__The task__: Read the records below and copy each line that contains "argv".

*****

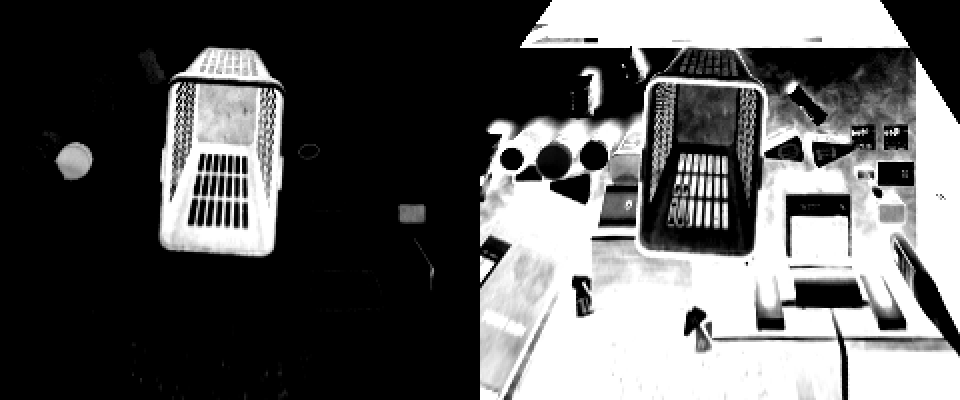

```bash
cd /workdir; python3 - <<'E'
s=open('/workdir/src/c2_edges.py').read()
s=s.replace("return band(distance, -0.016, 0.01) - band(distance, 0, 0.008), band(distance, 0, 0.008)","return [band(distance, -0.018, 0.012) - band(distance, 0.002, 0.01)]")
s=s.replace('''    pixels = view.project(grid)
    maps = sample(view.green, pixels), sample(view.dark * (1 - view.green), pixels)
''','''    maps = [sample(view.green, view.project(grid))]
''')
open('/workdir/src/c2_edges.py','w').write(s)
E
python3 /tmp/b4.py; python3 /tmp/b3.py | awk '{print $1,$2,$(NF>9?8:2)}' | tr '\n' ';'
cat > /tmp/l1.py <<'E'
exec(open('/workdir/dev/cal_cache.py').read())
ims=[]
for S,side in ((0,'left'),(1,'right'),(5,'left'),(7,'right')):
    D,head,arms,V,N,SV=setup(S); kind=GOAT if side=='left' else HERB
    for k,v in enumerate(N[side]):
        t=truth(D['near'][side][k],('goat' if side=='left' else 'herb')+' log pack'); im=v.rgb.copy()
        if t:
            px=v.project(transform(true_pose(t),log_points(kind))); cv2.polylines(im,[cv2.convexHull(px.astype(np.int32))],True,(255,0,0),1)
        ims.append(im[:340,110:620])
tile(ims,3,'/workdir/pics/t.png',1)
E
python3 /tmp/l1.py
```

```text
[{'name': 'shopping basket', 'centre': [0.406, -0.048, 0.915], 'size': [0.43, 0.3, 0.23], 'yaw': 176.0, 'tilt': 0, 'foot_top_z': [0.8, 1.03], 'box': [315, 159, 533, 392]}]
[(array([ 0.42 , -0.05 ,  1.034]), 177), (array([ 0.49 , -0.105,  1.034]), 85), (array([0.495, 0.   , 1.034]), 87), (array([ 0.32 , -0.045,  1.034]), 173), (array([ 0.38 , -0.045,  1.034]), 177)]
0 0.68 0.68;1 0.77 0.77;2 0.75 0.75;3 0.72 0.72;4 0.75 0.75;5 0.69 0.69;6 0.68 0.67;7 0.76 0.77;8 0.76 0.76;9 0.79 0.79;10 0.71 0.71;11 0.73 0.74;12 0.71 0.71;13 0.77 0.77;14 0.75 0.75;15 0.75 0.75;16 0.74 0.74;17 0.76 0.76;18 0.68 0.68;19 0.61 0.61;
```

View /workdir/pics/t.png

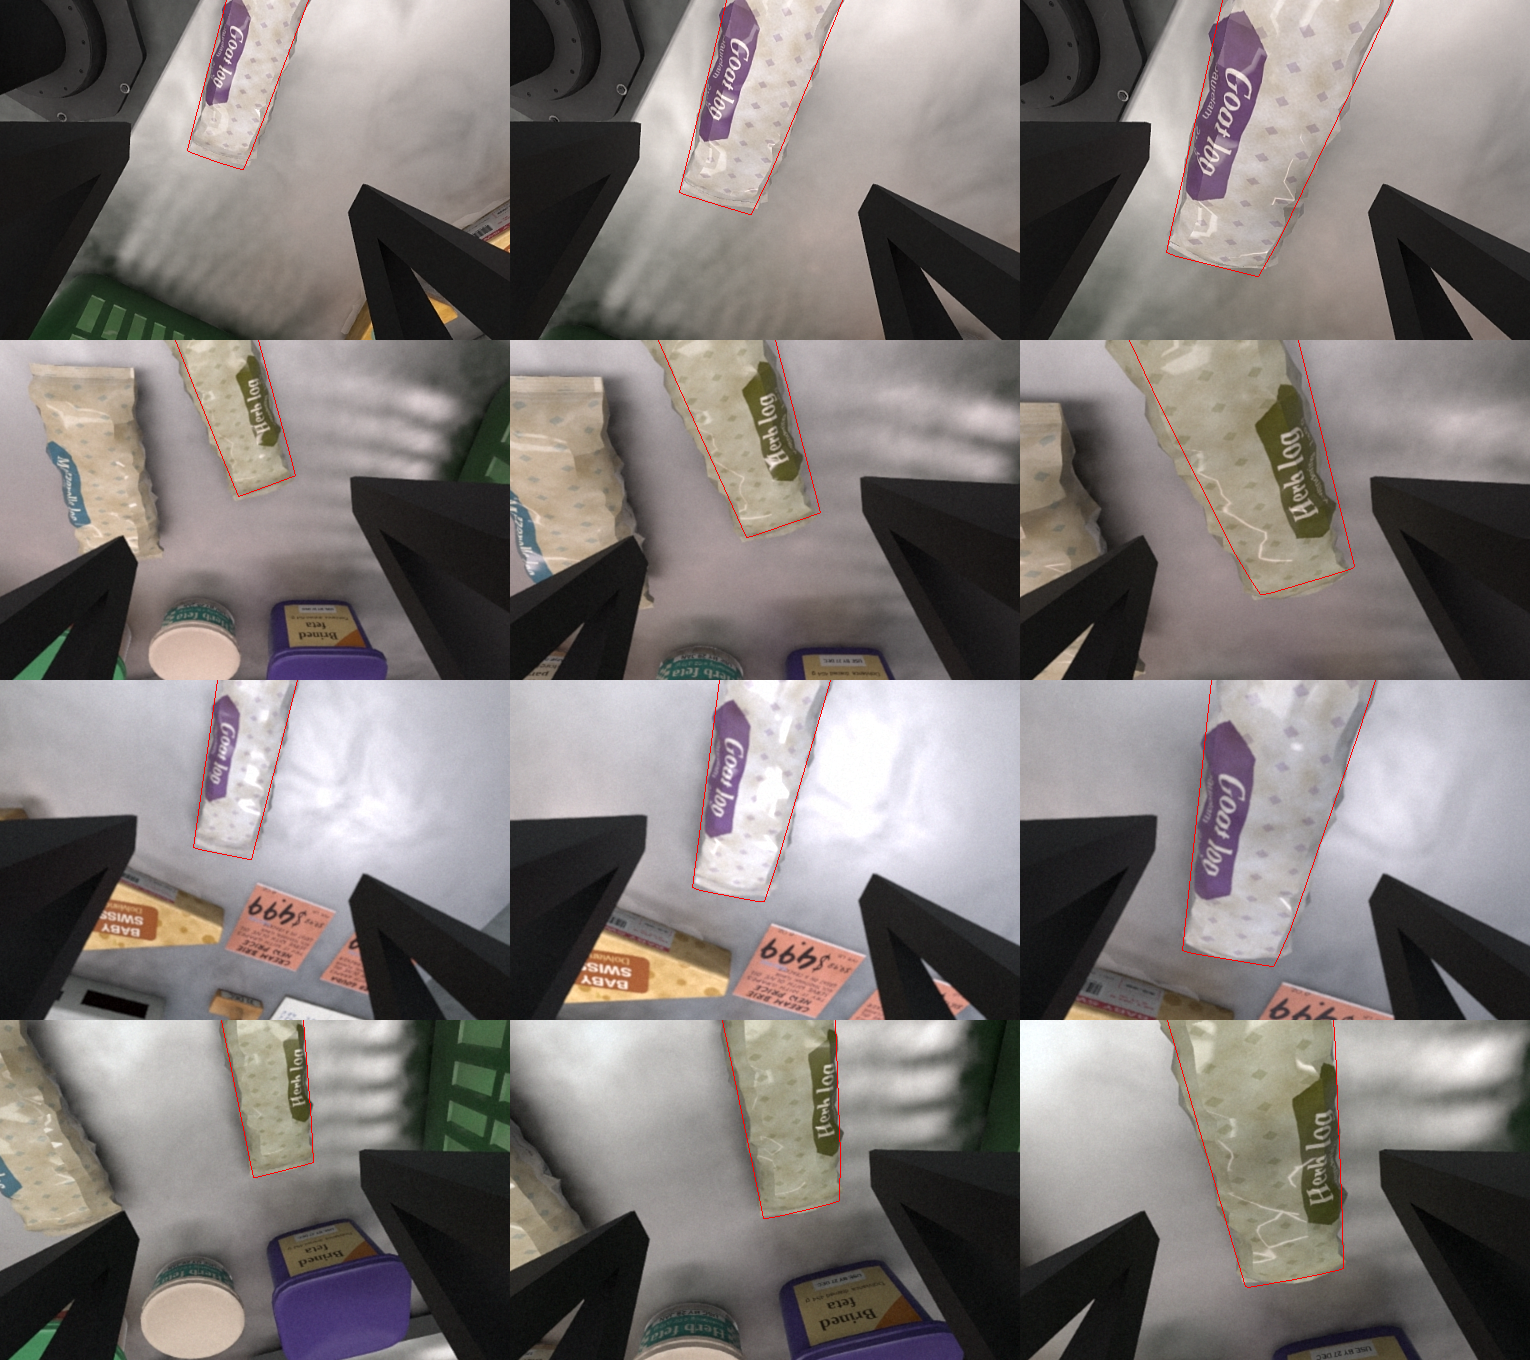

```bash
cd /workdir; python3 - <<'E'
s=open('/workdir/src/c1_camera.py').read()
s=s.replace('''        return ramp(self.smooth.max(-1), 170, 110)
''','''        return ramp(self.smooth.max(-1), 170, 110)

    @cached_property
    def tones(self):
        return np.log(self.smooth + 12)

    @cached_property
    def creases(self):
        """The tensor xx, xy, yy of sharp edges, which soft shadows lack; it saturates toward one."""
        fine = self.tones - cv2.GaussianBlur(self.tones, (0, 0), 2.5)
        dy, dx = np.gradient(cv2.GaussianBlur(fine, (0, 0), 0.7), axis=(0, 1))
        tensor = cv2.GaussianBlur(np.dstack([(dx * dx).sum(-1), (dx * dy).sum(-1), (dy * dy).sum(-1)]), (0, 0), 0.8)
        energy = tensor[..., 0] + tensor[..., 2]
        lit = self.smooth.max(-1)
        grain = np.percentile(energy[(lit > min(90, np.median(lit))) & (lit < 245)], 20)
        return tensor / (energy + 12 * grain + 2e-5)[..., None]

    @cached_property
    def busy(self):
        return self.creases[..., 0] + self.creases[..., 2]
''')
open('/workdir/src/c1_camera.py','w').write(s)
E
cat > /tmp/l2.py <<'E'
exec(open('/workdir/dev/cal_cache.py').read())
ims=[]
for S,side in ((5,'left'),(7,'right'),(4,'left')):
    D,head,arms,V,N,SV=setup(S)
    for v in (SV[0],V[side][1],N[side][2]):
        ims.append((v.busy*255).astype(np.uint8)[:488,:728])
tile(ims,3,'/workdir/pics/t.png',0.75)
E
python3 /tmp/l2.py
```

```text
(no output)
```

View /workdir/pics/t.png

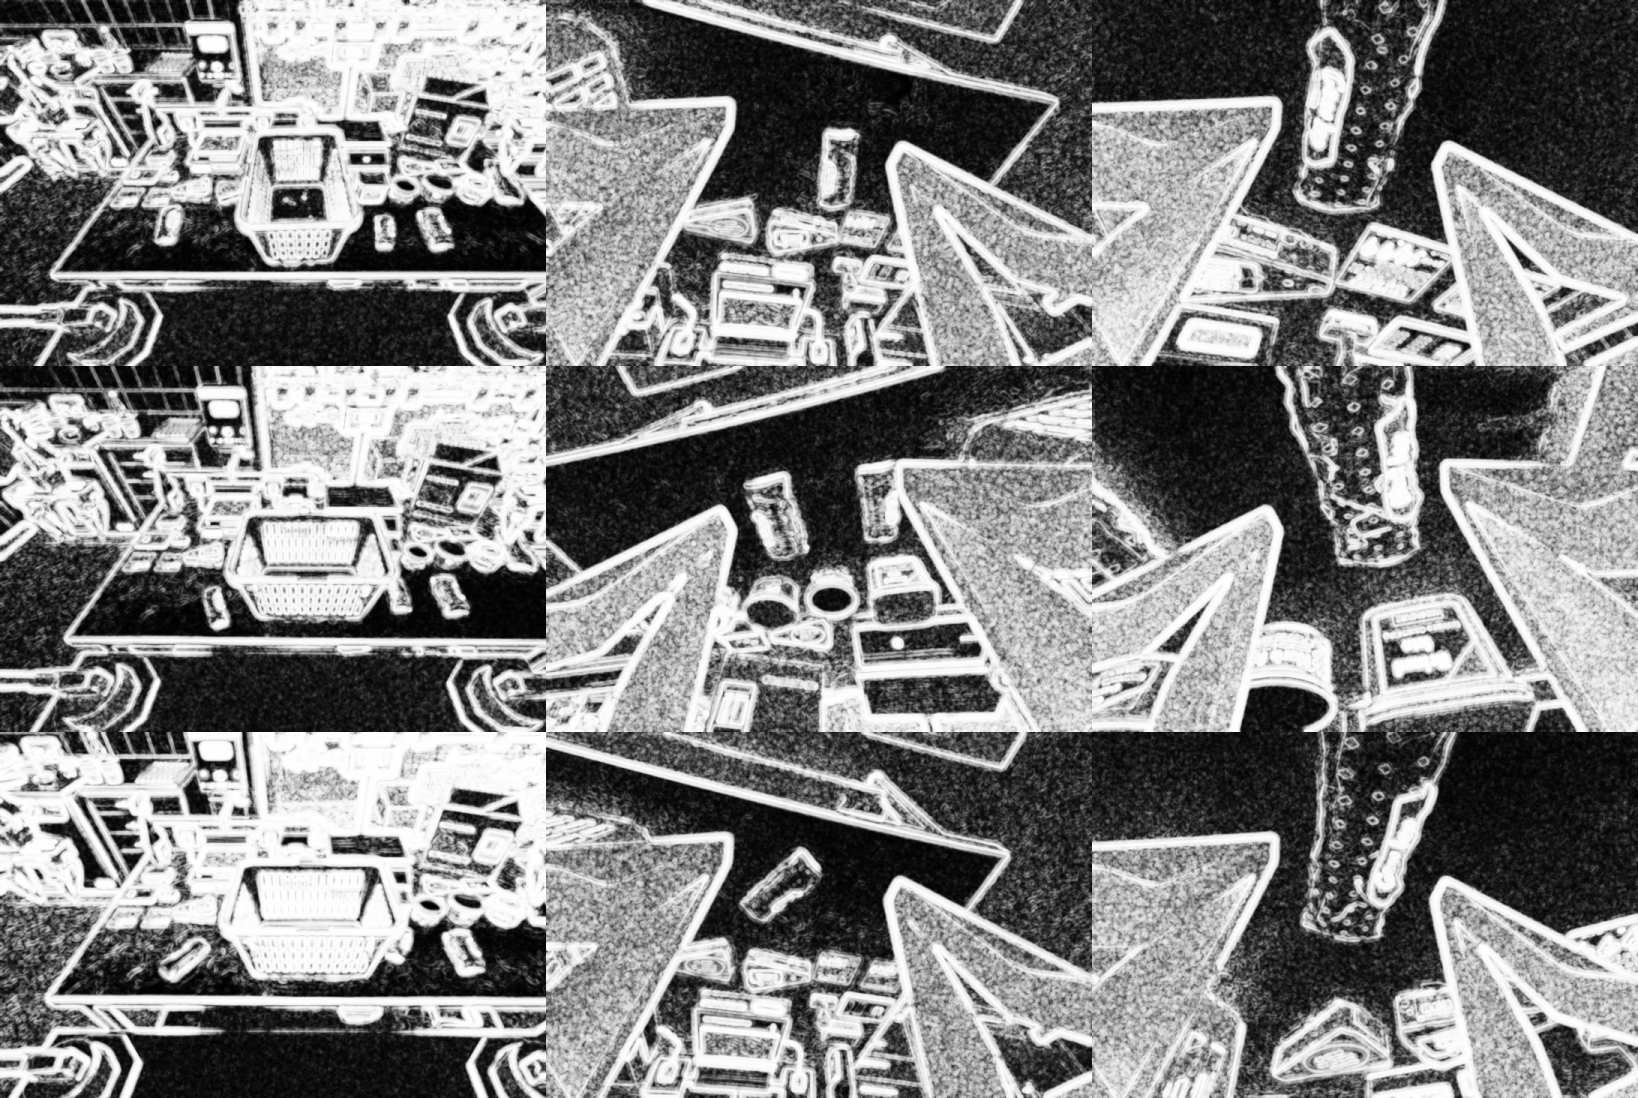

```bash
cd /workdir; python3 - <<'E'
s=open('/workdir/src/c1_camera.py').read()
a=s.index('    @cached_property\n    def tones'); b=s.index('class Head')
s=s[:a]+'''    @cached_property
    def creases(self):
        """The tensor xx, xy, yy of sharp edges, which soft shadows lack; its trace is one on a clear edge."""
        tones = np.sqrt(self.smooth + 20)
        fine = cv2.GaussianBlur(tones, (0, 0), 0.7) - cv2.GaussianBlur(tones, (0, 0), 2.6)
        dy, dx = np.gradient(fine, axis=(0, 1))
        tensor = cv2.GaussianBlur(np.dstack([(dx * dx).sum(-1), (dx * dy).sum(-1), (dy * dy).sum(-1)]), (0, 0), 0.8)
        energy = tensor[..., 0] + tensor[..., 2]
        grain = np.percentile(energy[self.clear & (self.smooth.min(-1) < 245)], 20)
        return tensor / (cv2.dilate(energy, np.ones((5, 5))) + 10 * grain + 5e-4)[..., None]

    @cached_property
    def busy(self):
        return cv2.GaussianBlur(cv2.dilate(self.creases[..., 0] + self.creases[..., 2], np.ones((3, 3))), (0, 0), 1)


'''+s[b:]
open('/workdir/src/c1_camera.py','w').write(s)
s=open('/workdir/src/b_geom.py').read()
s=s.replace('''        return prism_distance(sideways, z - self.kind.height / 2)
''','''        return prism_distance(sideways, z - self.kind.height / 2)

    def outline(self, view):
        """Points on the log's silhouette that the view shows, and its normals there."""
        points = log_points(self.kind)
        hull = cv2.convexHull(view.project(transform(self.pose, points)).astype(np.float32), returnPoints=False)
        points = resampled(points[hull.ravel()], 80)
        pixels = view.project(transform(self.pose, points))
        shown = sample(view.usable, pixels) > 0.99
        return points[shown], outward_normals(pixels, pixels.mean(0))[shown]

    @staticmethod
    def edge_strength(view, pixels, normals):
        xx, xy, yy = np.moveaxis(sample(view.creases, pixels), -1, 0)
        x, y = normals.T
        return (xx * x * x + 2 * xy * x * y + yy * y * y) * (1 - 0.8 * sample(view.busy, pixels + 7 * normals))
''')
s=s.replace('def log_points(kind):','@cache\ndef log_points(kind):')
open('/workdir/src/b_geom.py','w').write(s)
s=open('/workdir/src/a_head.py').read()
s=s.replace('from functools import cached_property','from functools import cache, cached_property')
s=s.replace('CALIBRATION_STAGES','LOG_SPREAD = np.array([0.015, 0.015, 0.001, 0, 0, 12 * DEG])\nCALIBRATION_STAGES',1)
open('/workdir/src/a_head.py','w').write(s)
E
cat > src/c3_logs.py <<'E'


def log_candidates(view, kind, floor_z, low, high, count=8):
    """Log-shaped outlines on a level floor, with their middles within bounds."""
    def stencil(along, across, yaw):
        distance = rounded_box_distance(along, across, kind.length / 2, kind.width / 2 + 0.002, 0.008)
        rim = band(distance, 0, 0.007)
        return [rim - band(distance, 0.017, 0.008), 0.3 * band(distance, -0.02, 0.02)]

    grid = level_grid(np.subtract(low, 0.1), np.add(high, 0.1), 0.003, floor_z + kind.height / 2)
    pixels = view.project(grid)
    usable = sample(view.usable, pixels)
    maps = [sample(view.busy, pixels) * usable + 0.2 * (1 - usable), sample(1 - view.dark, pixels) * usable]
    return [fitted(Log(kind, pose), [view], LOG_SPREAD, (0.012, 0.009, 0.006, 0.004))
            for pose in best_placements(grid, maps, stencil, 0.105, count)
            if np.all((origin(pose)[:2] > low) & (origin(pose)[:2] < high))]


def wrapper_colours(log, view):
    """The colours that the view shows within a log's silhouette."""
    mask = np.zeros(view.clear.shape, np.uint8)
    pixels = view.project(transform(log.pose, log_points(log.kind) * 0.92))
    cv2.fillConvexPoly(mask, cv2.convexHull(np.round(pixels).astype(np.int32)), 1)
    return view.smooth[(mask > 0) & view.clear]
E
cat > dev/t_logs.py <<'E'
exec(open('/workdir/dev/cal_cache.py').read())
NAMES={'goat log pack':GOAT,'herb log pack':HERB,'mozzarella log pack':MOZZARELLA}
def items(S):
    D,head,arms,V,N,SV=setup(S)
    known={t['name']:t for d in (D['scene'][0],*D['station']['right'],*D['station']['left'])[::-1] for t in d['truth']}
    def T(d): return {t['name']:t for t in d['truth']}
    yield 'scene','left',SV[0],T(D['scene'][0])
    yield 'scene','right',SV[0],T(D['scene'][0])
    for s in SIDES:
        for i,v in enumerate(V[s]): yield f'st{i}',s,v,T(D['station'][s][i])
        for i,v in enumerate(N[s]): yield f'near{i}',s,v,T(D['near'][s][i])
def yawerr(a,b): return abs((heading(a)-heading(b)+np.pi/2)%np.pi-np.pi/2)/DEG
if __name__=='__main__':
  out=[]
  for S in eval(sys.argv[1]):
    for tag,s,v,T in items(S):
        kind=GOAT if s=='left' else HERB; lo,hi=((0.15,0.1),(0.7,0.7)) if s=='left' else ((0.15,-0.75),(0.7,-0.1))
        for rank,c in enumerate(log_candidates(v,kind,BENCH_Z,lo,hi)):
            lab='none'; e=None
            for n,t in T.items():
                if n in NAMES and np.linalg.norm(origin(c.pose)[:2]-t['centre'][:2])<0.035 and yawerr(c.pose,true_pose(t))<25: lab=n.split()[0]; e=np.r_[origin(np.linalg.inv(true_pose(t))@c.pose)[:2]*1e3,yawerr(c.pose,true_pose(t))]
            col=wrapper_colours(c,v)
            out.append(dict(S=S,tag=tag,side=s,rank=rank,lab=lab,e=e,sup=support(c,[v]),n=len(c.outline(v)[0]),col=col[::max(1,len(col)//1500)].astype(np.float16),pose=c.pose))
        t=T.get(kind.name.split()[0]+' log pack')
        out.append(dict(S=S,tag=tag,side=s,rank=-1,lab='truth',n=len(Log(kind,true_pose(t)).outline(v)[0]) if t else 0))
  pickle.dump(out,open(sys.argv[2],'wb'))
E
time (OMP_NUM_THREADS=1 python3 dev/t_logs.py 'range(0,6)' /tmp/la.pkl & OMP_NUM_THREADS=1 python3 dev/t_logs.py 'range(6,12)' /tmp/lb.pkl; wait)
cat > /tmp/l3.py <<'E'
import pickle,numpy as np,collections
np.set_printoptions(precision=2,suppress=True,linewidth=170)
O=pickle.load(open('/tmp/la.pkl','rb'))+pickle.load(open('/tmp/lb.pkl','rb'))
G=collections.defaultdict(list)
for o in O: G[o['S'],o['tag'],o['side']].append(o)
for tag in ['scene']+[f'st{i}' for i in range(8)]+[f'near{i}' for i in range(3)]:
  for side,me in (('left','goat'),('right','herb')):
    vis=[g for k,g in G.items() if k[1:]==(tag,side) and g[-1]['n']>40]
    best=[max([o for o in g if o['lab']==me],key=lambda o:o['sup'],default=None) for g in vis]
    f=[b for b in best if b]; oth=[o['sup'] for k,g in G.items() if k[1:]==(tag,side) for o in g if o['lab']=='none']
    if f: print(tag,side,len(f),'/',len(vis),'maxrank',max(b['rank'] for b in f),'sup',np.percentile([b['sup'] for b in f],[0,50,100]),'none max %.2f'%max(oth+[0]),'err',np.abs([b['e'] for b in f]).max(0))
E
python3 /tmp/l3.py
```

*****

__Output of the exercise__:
  for S in eval(sys.argv[1]):
  pickle.dump(out,open(sys.argv[2],'wb'))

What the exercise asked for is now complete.